# Is true that $\bigcup\Big(\bigcup( A\times B)\Big)=A\cup B$ for any pair of sets $A$ and $B$

elementary-set-theoryexamples-counterexamplessolution-verification

So I'd like to know if the identity
$$\bigcup\Big(\bigcup (A\times B)\Big)=A\cup B$$
is true. So I tried to prove it by the following arguments. First of all I observed that any element of $$A\times B$$ is a set such as
$$\big\{\{a\},\{a,b\}\big\}$$
for any $$a\in A$$ and for any $$b\in B$$. Now if $$x$$ is an element of $$\bigcup(A\times B)$$ then there exists $$X\in A\times B$$ such that $$x\in X$$ so that
$$\Big(x=\{a\}\,\,\,\text{for any}\,a\in A\Big)\vee\Big(x=\{a,b\}\,\,\,\text{for any}\,a\in A\,\,\,\text{and for any}\,b\in B\Big)$$
Finally if $$x$$ is an element of $$\bigcup\Big(\bigcup(A\times B)\Big)$$ then there exists $$X\in\bigcup A\times B$$ such that $$x\in X$$ so that
$$\Big(x\in\{a\}\,\,\,\text{for any}\,a\in A\Rightarrow x=a\in A\Big)\vee\Big(x\in\{a,b\}\,\,\,\text{for any}\,a\in A\,\text{and for any}\,b\in B\Rightarrow x=a\in A\vee x=b\in B\Big)$$
which means that
$$\bigcup\Big(\bigcup(A\times B)\Big)\subseteq(A\cup B)$$
So unfortunately I am not able to prove the conversely: it seems to me that the preceding arguments can be applied conversely but I am hesitant about now so that I deliberated to post this question. Anyway it is well know that
$$A\times B\subseteq\mathcal P\Big(\mathcal P(A\cup B)\Big)$$
and so I think that the above argumentation can be avoided but I am yet hesitant about. So could anyone help me, please?

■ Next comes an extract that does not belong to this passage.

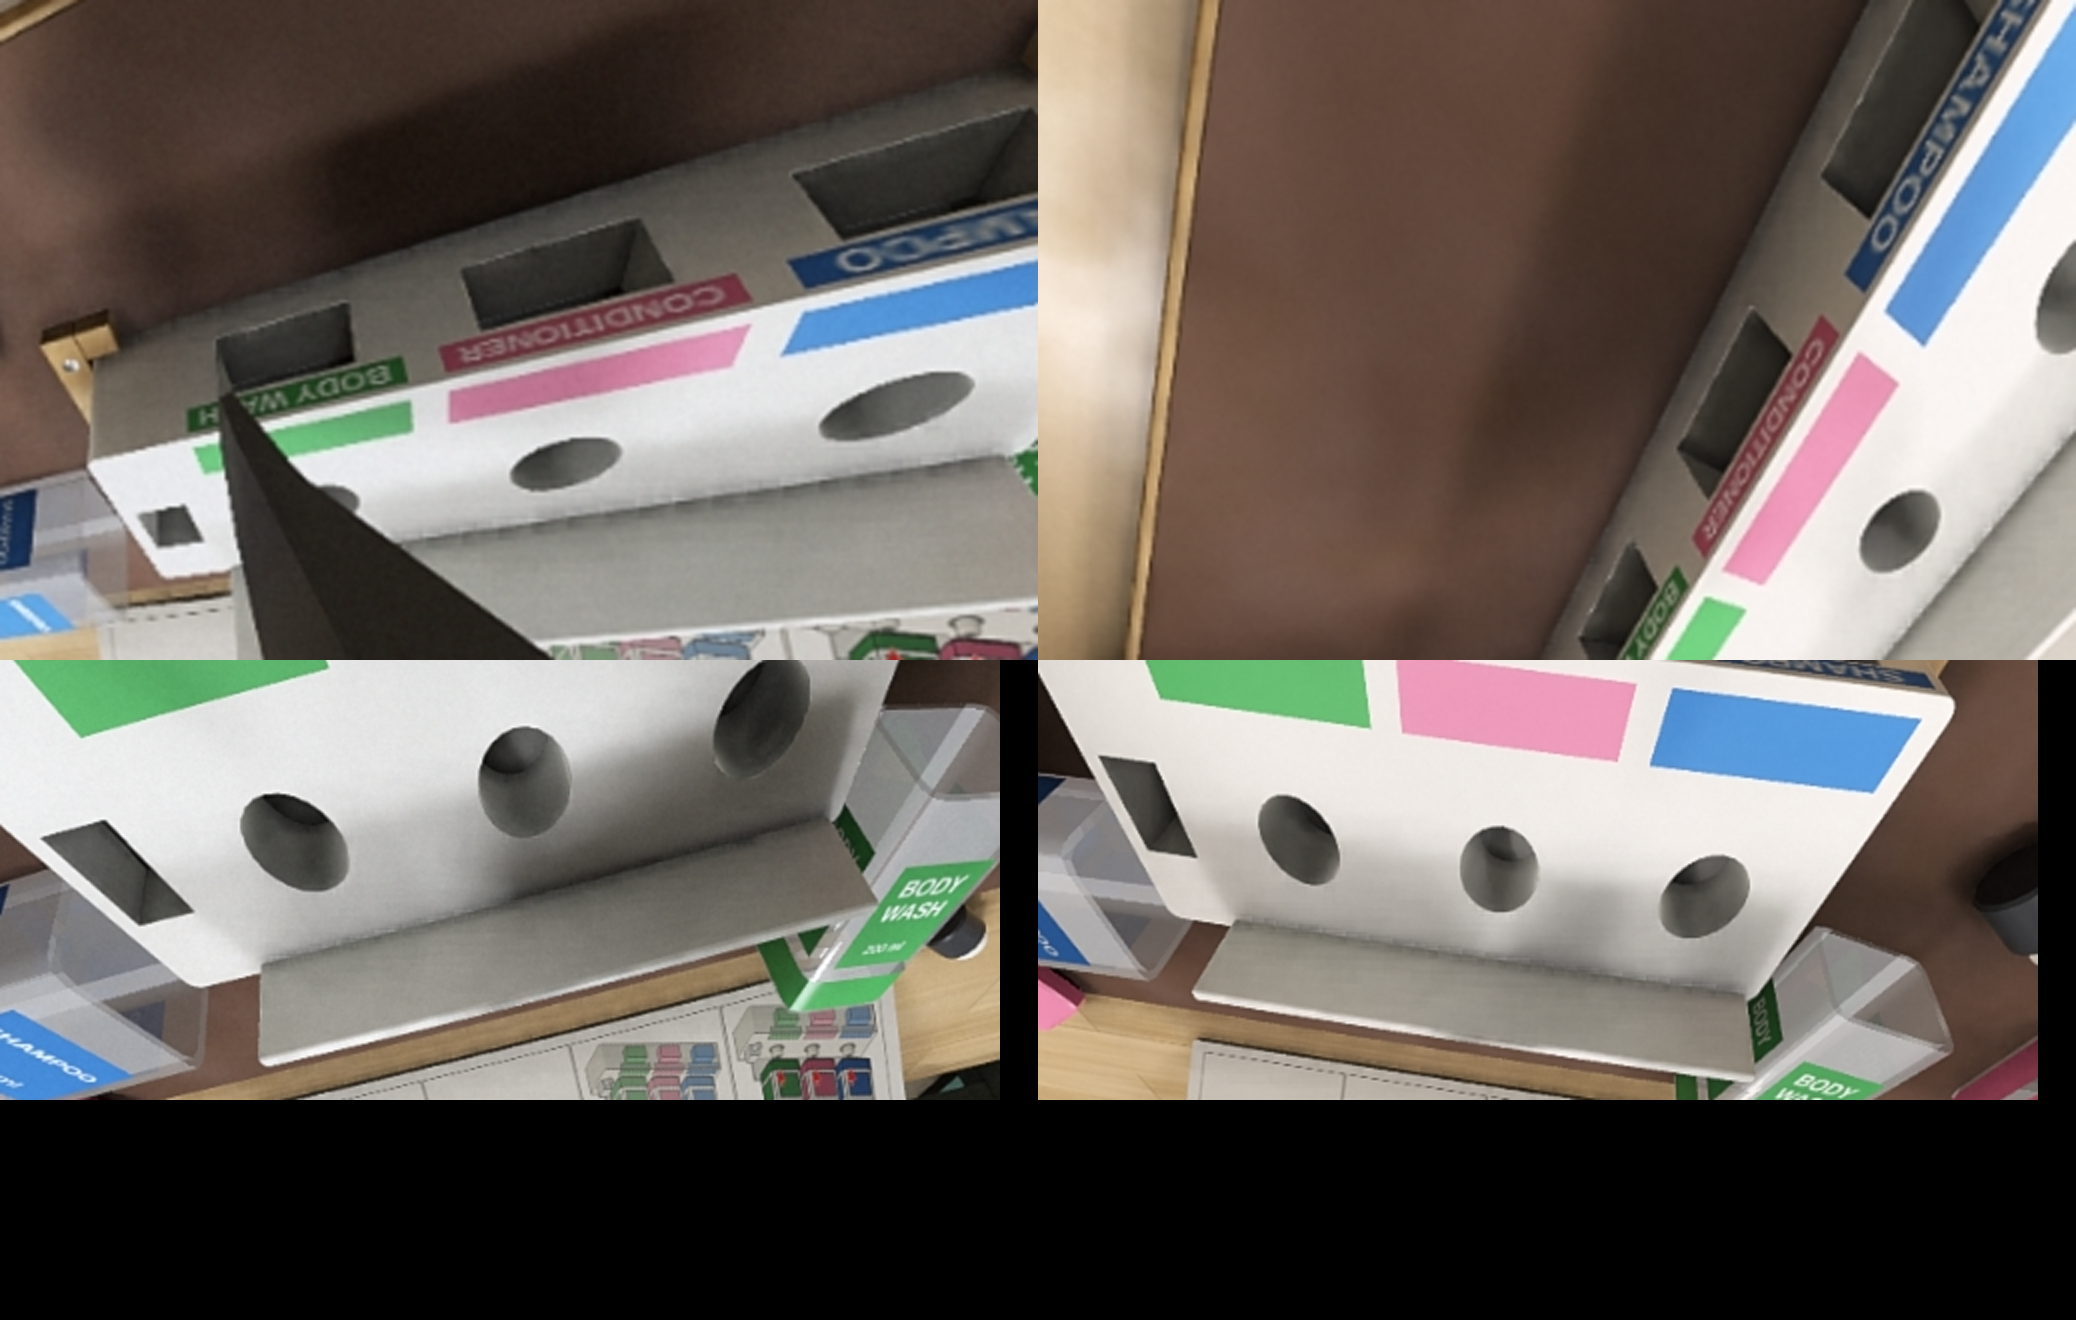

Aside from the usefulness of the statement, I took it as an intriguing quiz. $$\newcommand{\ps}{\mathcal{P}}$$ My conclusion is $$\cup (\cup (A \times B)) \subseteq A \cup B$$

Let $$x \in \cup (\cup (A \times B))$$. Then there is $$C \in \cup (A \times B)$$ such that $$x \in C$$. Again, we have $$D \in A \times B$$ such that $$C \in D$$. In a single line $$x \in C \in D \in A \times B$$

From Kuratowski's definition, $$A \times B \subseteq \ps (\ps (A \cup B))$$ Hence, $$D \in \ps (\ps (A \cup B))$$, $$D \subseteq \ps(A \cup B)$$, and $$C \in \ps(A \cup B)$$. Again, $$C \subseteq A \cup B$$, which leads to $$x \in A \cup B$$.

(Turned out this is repetition of your proof but in a bit simpler form...)

However, as GEdgar pointed out in the comments, $$A \cup B \subseteq \cup (\cup (A \times B))$$ has an obvious counterexample.

Remark: If both $$A$$ and $$B$$ are nonempty, for any $$x \in A \cup B$$ there are two possible cases:

1. $$x \in A \cap B$$.
This leads to $$(x, x) = \{\{x\}\} \in A \times B$$. Hence, $$\{x\} \in \cup(A \times B)$$, and again, $$x \in \cup(\cup(A \times B))$$
2. $$x$$ is in only one of $$A$$ and $$B$$, and the other set has some element $$y$$ other than $$x$$.
If $$x \in A$$ and $$y \in B$$, $$(x,y) =\{\{x\},\{x,y\}\} \in A \times B$$. Hence, $$\{x\} \in \cup(A \times B)$$. This give the same conclusion as the case $$1$$.
On the other hand, if $$y \in A$$ and $$x \in B$$, $$(y,x) =\{\{y\},\{x,y\}\} \in A \times B$$. Hence, $$\{x,y\} \in \cup (A \times B)$$ and $$x \in \cup (\cup (A \times B))$$.

Therefore, $$\cup (\cup (A \times B)) = A \cup B$$.